Adapun serangkaian kebijakan yang telah dilakukan oleh pemerintah China dalam mendukung industri pergulaannya antara lain Pambudy, et al. 2005 :
1. Menerapkan sistem tanggung jawab produksi keluarga di wilayah pedesaan
yang membangkitkan antusiasme para petani tebu untuk meningkatkan produksi.
2. Memberikan insentif berupa pangan kepada petani tebu untuk menjamin
kecukupan pangan dan menjaga agar tetap menanam tebu. 3.
Memberikan subsidi berupa pembangunan irigasi pada lahan-lahan yang ditanami tebu dan pembukaan lahan kering dataran tinggi untuk dijadikan
lahan tebu. 4.
Melepaskan seluruh kendali pembelian dan kontrak penjualan gula pada mekanisme pasar.
5. Menerapkan pajak pendapatan yang cukup tinggi terhadap pabrik gula
sebesar 33 persen dan PPN sebesar 17 persen. 6.
Menerapkan kebijakan proteksi dengan menerapkan kuota impor pada tahun 2003 sebesar 1.85 juta ton, dan tahun 2004 sebesar 1.94 juta ton dengan tarif
sebesar 30 persen untuk gula putih dan 20 persen untuk gula mentah. Impor diatas kuota yang telah ditetapkan dikenakan tarif impor sebesar 76 persen.

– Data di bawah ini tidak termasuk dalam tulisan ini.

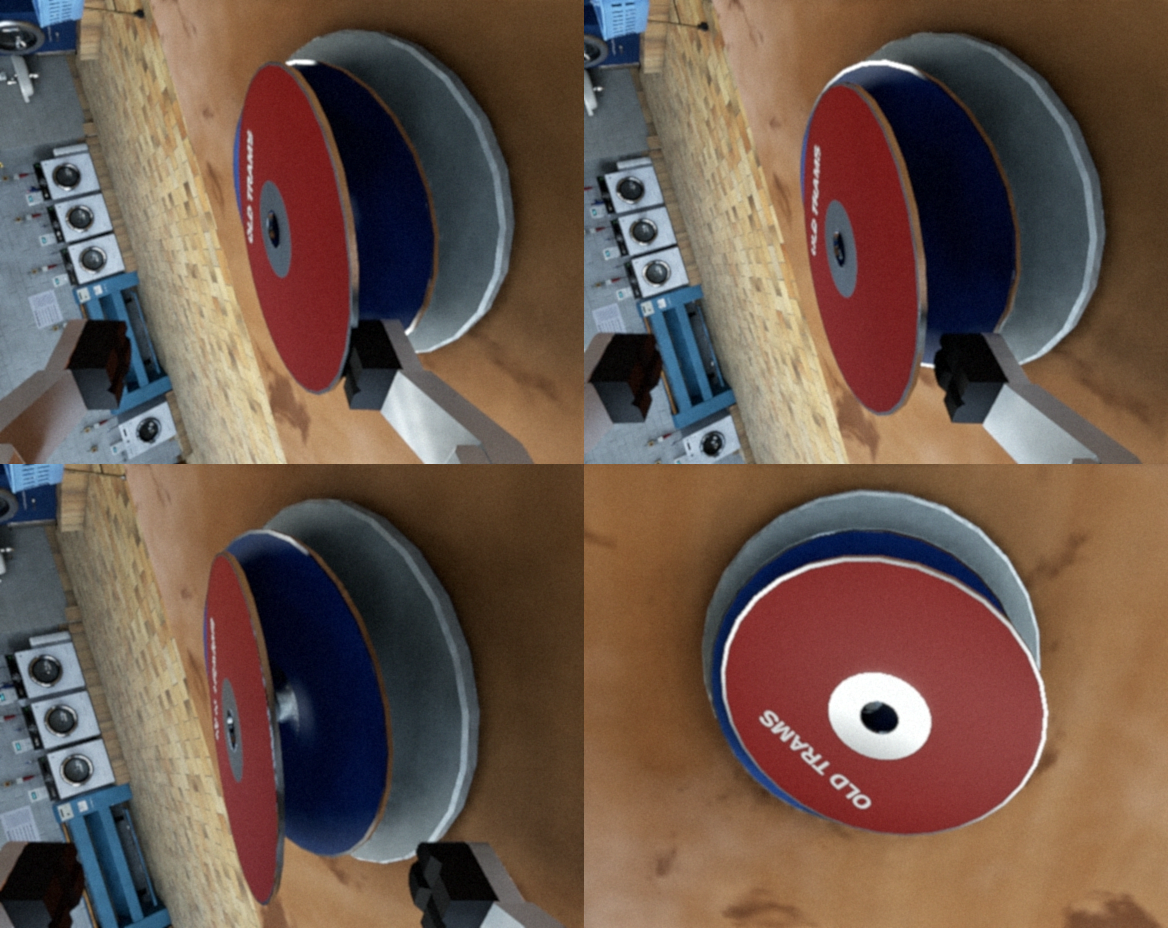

Pemerintah China juga tengah menerapkan konsep pembangunan keberlanjutan untuk industri gula. Li, et al. 2006 menjelaskan konsep
pembangunan berkelanjutan industri gula China dilakukan sedemikian rupa sehingga produksi berada dalam kondisi yang seimbang dengan untuk input
sumberdaya yang terbarukan seperti energi. Dorongan ini dilakukan dengan menekankan pada pengurangan dampak negatif lingkungan yang signifikan terkait
dengan produksi gula di China dan seluruh dunia. Sebagai bagian dari tujuan jangka panjangnya, pemerintah China juga akan melakukan penekanan pada
pemanfaatan produk hilir yang selama ini hanya dikenal sebagai limbah. Sehingga, arah industri gula di China akan melalui proses produksi yang dikenal
dengan 3P atau “Planting-Processing-Production Cycle”.